La politica di copertura prudente di Ryanair (il carburante per l’esercizio 2027 è coperto all’80% a circa 67 dollari al barile) protegge gli utili del Gruppo. Abbiamo recentemente esteso le nostre coperture sul carburante (in caso di cali di prezzo) fino all’esercizio 2028, che ora è coperto al 15% a circa 85 dollari al barile.

Il nostro bilancio, leader del settore, è supportato da una flotta di 620 aeromobili B737 non gravati da vincoli, rating creditizi BBB+ e una liquidità molto solida. Al 30 giugno, la liquidità lorda era superiore a 2,8 miliardi di euro, dopo rimborsi del debito per 1,3 miliardi di euro e investimenti per 0,5 miliardi di euro.

Abbiamo completato circa il 90% del nostro programma di riacquisto di azioni proprie da 750 milioni di euro.

La flotta del Gruppo, composta da 647 aeromobili (inclusi tutti i 210 B-8200 “Gamechanger”), consente una crescita del traffico del 4% nell’esercizio 2027, raggiungendo i 216 milioni di passeggeri. Boeing continua a prevedere la certificazione del MAX-10 per la fine dell’estate 2026 e prevede di consegnare i primi 15 MAX-10 a Ryanair nei tempi previsti, entro la primavera del 2027, con 300 di questi aeromobili a basso consumo di carburante (20% di carburante in meno e 20% di posti a sedere in più) da consegnare entro marzo 2034.

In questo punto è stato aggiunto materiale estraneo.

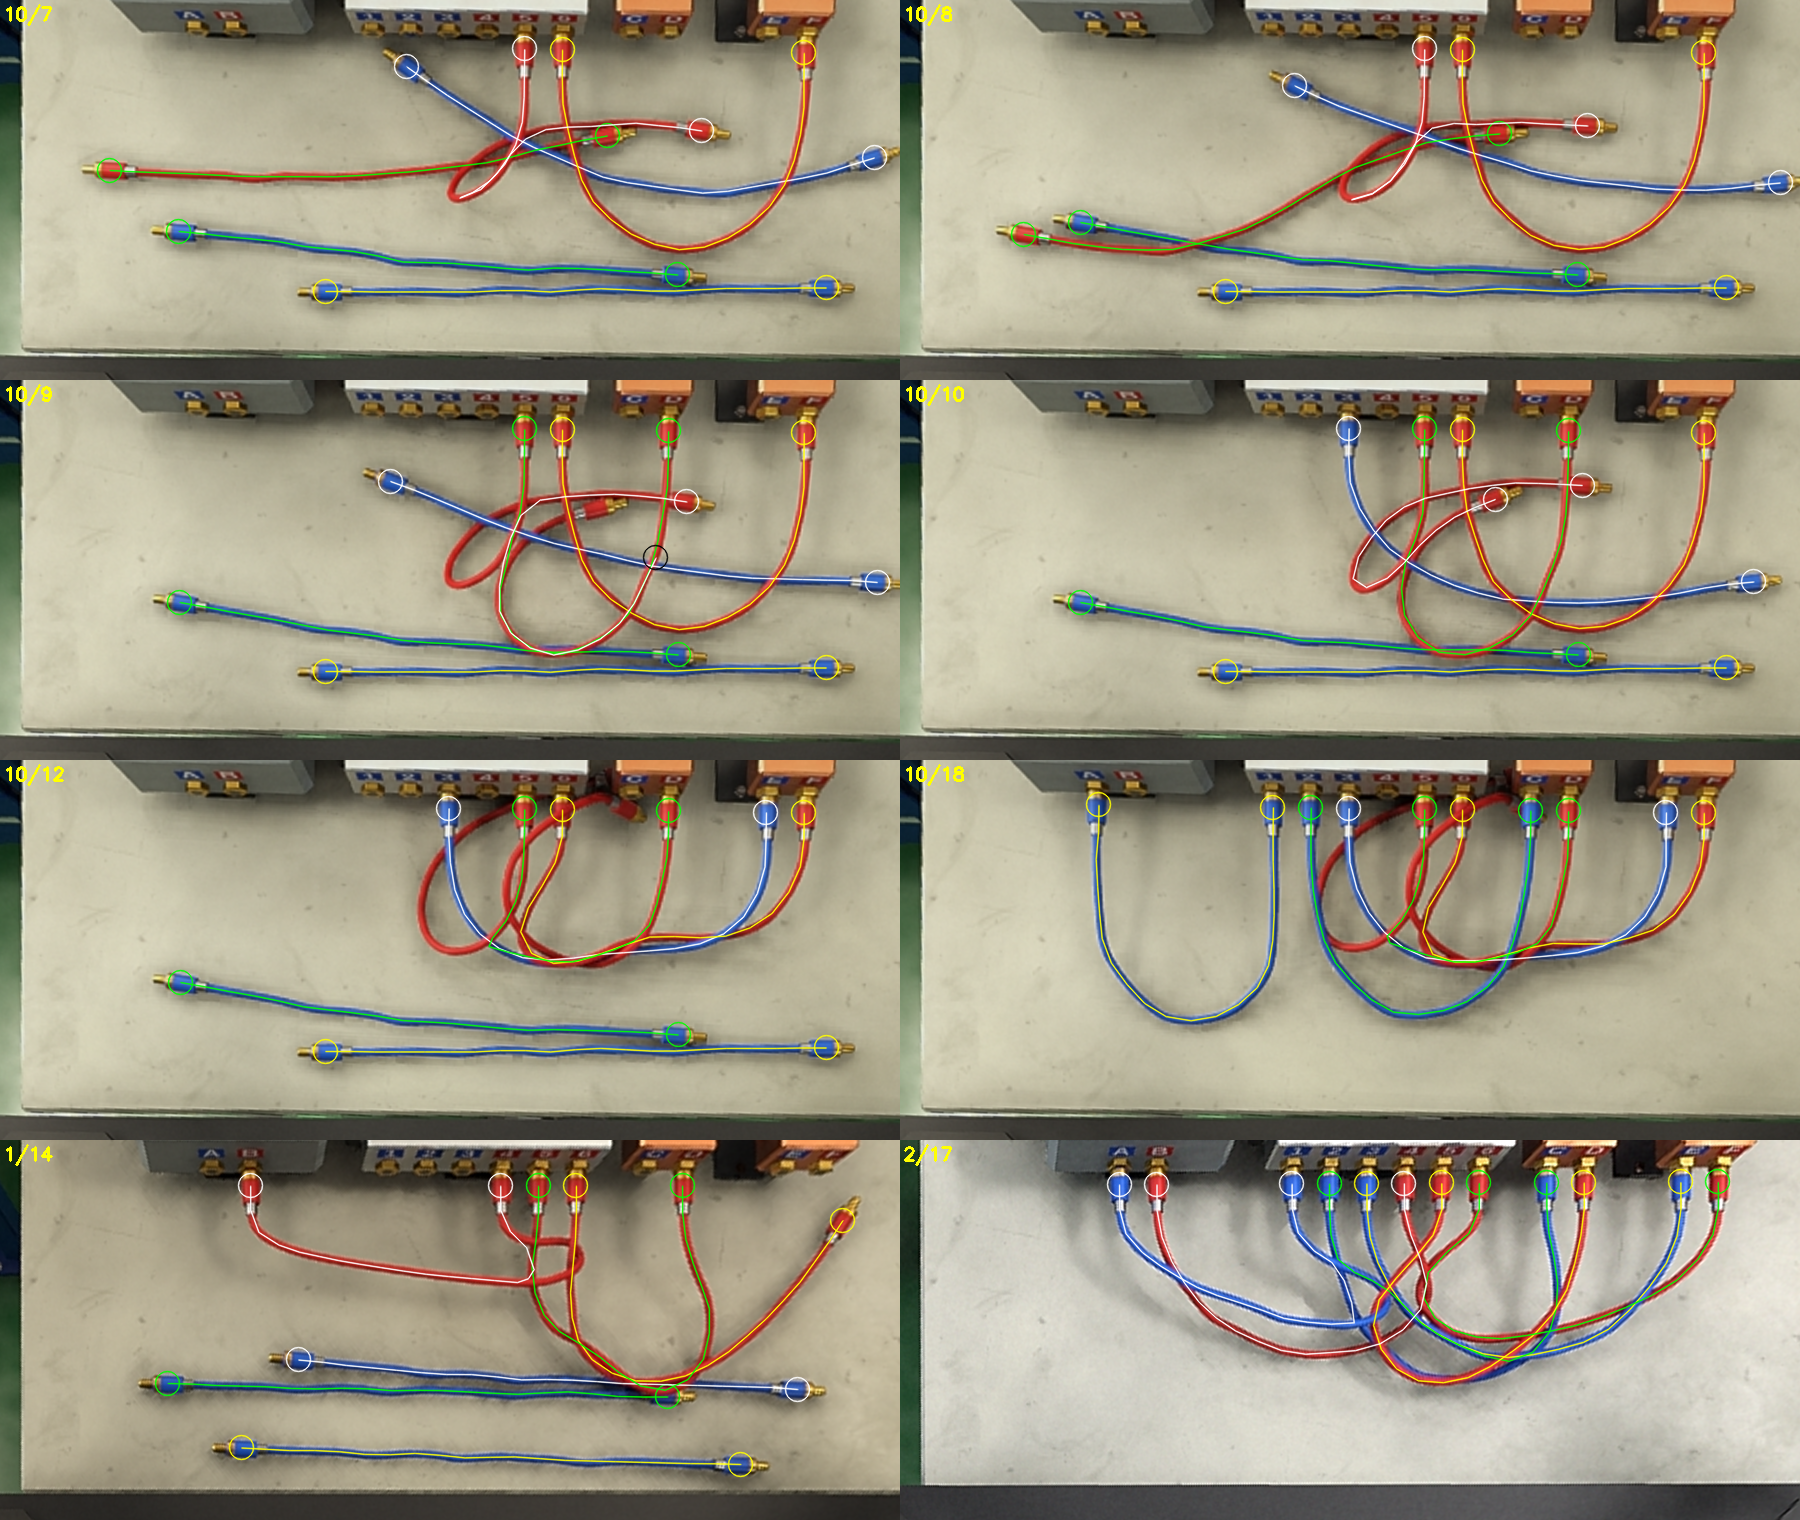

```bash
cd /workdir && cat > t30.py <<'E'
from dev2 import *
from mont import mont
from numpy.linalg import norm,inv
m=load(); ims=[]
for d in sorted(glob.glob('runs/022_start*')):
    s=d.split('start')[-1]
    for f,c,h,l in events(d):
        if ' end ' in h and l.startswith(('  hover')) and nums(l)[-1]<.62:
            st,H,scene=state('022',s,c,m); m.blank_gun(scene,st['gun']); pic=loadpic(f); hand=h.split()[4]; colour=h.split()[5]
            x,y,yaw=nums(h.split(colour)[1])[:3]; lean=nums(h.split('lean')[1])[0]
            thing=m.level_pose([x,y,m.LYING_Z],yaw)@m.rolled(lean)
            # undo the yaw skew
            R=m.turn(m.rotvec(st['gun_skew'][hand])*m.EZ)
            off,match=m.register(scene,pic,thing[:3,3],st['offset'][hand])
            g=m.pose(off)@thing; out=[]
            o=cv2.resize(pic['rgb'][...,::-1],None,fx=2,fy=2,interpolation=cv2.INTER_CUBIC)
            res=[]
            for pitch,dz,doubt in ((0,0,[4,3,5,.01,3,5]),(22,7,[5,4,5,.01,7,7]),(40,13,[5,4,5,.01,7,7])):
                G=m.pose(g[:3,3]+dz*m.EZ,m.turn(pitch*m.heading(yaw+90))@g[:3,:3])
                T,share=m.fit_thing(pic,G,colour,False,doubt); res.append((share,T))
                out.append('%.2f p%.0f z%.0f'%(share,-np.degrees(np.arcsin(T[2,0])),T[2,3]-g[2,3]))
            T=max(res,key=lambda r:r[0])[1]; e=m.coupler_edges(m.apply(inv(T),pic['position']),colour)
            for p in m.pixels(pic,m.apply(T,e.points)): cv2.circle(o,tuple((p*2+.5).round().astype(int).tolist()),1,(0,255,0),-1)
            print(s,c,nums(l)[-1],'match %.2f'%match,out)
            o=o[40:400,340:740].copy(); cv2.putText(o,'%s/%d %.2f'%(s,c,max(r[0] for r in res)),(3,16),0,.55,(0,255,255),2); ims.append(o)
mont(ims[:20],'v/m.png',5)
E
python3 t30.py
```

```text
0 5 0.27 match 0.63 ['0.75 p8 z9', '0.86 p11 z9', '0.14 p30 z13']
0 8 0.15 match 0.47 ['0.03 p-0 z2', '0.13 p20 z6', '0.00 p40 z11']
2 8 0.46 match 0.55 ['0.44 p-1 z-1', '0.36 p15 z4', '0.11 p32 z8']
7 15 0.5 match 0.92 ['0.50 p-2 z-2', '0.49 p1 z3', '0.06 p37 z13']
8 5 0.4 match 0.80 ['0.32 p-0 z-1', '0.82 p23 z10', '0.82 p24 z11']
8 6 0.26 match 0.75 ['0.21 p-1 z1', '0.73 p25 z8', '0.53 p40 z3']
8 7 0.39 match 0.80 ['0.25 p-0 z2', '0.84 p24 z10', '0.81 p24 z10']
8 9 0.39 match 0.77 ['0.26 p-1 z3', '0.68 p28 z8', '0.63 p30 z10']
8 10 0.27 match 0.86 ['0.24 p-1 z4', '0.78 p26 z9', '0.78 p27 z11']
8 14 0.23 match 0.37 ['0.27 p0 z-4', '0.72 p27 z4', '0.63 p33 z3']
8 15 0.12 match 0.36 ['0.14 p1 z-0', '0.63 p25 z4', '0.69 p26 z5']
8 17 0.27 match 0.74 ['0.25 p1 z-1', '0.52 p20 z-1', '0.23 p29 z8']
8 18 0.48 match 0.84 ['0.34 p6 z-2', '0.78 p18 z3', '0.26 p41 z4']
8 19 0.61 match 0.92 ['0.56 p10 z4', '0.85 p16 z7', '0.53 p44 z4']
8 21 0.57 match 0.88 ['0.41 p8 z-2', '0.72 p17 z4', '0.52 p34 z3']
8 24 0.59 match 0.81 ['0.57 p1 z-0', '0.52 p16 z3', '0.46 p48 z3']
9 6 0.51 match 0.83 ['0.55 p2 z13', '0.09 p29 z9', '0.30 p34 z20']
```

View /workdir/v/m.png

Per l’esercizio 2026, Ryanair ha aperto 3 nuove basi (Rabat, Tirana e Trapani). e 130 nuove rotte, ora in vendita. Con una crescita del traffico di appena il 4% nel FY27, la nostra scarsa capacità viene dirottata verso quegli Stati, Regioni e Aeroporti che riducono le tasse sull’aviazione e abbassano le tariffe per incentivare la crescita, mentre ritiriamo voli e traffico da mercati con tasse e costi elevati”.

“Il traffico per il FY27 rimane in linea con le previsioni di crescita del 4% a 216 milioni di passeggeri (primo semestre +6% e secondo semestre +2%). La nostra leadership in termini di costi unitari continua ad ampliarsi. Il nostro jet fuel è coperto all’80% fino a marzo 2027 a circa 67 dollari al barile, isolando gli utili dalla volatilità dei prezzi del petrolio e contribuendo a compensare un aumento di 300 milioni di euro delle tasse ambientali UE, significativi aumenti salariali per l’equipaggio in base ai nuovi contratti collettivi pluriennali e maggiori costi di manutenzione. I costi unitari finali del FY27 dipenderanno dal prezzo del nostro 20% di jet fuel non coperto nei restanti 3 trimestri.

Sebbene i volumi S.26 siano elevati, la finestra di prenotazione rimane più ravvicinata rispetto all’anno scorso, il che riduce ulteriormente la visibilità. Nonostante un recente, lieve, aumento dei volumi e una minore stimolazione dei prezzi, i prezzi del secondo trimestre mostrano una tendenza leggermente al ribasso (su base annua) e il risultato tariffario finale del primo semestre dipende fortemente dalla solidità delle prenotazioni a ridosso della scadenza di agosto e settembre. Come di consueto in questa fase iniziale dell’anno, non abbiamo alcuna visibilità per il secondo semestre, quindi è ancora troppo presto per fornire indicazioni significative sulla FY27 PAT guidance”, conclude Michael O’Leary, Ryanair CEO.